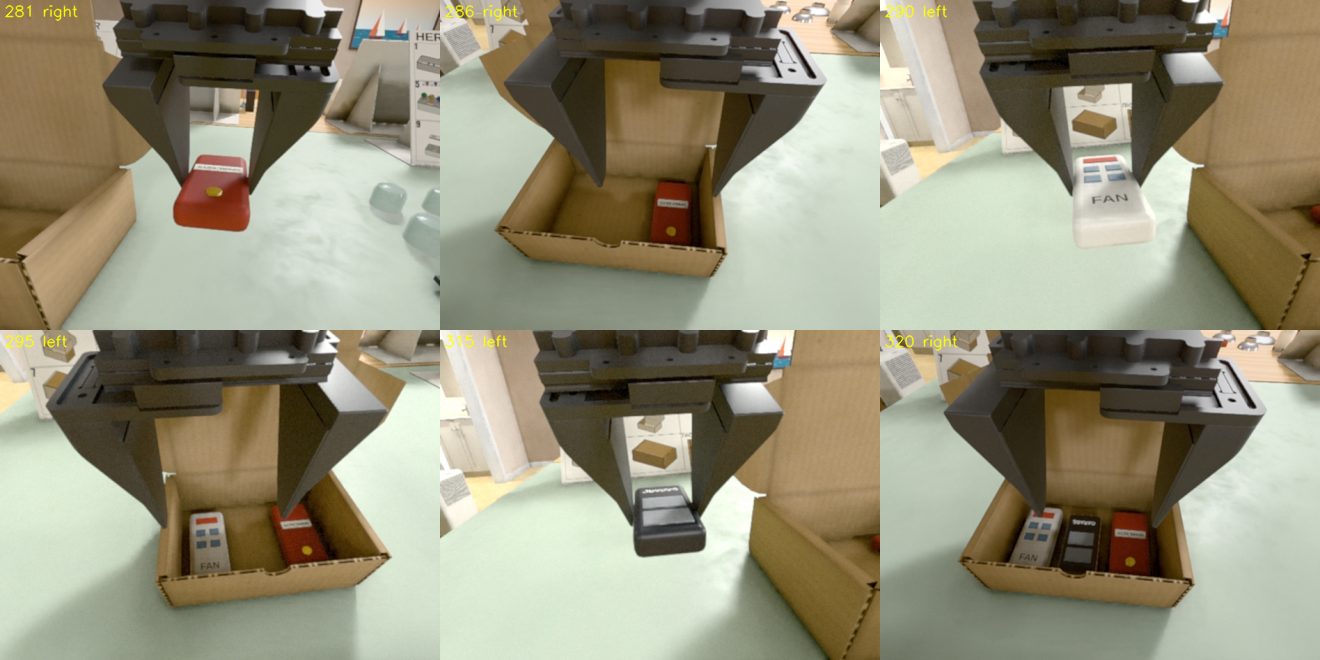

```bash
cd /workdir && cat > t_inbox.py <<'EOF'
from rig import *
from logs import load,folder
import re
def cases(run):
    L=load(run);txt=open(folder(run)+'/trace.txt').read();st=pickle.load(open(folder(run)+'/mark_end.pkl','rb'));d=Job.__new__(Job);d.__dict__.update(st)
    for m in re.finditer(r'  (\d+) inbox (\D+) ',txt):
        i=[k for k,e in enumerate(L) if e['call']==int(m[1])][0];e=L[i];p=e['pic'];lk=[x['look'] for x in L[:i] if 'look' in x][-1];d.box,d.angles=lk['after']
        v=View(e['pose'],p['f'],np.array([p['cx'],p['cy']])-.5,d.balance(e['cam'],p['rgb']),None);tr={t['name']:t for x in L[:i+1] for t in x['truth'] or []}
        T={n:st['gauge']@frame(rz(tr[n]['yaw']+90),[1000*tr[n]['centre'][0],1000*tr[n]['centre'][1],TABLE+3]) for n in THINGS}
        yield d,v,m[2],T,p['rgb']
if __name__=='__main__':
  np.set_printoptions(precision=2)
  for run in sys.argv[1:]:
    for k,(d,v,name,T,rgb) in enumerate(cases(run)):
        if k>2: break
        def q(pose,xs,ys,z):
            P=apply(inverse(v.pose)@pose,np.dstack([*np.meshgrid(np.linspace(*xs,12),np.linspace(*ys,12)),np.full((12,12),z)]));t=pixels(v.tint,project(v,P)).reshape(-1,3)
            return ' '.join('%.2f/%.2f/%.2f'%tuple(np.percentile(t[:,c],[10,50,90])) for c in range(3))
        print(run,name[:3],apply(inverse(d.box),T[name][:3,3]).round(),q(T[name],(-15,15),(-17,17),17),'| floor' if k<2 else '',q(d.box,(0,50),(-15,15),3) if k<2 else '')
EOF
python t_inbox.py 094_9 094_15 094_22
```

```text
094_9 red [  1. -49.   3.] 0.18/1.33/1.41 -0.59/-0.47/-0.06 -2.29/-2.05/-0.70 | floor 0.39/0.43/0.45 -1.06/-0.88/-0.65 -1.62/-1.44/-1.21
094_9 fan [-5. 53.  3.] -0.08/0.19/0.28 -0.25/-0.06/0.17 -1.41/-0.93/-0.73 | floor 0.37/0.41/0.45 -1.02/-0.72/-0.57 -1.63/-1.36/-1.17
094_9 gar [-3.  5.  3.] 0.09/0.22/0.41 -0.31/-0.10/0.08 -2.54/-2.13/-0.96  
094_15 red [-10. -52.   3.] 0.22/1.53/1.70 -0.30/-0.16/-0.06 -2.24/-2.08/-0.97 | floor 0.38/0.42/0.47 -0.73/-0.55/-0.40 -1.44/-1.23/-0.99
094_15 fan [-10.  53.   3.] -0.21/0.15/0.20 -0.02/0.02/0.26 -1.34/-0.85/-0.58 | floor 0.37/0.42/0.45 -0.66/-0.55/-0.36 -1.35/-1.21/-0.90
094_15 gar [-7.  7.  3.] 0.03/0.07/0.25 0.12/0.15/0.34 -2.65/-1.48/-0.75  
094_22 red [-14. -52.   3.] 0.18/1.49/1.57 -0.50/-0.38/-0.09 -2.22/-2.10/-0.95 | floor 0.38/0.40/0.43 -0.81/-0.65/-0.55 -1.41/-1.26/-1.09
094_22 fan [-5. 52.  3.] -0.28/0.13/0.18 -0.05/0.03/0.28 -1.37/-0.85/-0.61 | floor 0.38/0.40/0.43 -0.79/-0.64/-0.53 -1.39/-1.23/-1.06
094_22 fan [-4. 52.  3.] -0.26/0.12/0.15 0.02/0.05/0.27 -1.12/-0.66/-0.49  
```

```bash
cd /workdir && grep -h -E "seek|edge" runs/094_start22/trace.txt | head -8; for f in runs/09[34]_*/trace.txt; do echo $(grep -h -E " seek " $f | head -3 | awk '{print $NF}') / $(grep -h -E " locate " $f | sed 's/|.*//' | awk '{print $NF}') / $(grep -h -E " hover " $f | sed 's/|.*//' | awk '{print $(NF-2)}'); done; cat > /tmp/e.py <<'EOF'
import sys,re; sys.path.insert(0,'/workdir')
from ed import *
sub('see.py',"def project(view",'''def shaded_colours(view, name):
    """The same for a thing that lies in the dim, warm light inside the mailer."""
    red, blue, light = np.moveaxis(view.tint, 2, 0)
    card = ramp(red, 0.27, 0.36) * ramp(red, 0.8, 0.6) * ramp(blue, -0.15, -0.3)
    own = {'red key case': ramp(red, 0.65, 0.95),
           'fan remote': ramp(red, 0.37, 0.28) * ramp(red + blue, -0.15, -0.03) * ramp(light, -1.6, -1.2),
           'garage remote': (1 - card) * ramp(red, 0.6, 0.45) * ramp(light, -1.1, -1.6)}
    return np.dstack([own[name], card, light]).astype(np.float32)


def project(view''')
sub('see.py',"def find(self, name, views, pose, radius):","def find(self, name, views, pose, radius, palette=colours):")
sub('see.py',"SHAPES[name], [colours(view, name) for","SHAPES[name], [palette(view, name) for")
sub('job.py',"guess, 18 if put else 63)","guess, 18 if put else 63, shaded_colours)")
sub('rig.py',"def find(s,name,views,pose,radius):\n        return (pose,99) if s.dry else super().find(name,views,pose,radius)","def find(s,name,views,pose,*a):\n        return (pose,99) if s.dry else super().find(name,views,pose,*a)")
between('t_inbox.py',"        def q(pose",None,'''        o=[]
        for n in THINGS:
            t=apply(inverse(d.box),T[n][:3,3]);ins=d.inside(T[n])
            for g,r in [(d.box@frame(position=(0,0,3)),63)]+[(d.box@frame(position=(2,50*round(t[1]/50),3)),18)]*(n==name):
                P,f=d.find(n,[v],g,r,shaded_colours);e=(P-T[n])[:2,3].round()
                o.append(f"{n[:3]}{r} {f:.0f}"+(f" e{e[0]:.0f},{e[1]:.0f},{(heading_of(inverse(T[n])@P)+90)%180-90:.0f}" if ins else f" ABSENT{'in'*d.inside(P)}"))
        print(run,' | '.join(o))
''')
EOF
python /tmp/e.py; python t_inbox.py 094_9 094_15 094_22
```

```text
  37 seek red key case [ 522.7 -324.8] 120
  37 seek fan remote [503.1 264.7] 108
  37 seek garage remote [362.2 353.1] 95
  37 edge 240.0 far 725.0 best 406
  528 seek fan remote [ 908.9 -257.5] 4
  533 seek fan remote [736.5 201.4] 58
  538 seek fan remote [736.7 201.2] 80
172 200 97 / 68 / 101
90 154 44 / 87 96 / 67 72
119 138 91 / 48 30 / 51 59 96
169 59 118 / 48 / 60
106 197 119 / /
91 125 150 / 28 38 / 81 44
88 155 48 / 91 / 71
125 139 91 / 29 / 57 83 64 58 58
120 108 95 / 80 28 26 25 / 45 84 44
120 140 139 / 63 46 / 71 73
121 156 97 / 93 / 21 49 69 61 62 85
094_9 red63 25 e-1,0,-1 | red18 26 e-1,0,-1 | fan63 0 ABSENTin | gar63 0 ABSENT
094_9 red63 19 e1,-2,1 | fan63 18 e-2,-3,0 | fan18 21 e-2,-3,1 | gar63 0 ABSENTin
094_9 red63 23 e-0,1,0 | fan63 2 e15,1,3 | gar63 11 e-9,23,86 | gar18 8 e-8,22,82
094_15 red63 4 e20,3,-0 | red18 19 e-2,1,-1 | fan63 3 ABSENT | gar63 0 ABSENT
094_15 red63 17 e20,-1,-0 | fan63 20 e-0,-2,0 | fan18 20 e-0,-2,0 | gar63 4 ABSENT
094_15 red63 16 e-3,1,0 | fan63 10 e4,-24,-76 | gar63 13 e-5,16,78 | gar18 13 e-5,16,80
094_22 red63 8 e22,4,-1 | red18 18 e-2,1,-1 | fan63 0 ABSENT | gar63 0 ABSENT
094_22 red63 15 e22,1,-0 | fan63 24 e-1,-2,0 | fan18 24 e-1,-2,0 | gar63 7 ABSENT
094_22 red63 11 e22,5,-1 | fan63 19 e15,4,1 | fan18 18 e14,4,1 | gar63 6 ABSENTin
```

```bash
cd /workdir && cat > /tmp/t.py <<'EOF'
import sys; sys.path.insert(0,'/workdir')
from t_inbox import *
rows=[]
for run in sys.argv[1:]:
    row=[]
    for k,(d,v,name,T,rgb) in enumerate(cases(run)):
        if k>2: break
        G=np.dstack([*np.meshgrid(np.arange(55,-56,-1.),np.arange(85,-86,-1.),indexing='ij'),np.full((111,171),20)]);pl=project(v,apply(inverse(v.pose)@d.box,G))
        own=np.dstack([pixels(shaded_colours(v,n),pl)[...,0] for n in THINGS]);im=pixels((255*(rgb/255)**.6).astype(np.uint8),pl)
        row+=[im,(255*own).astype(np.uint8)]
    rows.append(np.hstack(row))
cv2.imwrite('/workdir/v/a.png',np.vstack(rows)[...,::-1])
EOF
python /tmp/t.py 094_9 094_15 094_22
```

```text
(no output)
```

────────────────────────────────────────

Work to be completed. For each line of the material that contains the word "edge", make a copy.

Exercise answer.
cd /workdir && grep -h -E "seek|edge" runs/094_start22/trace.txt | head -8; for f in runs/09[34]_*/trace.txt; do echo $(grep -h -E " seek " $f | head -3 | awk '{print $NF}') / $(grep -h -E " locate " $f | sed 's/|.*//' | awk '{print $NF}') / $(grep -h -E " hover " $f | sed 's/|.*//' | awk '{print $(NF-2)}'); done; cat > /tmp/e.py <<'EOF'
  37 edge 240.0 far 725.0 best 406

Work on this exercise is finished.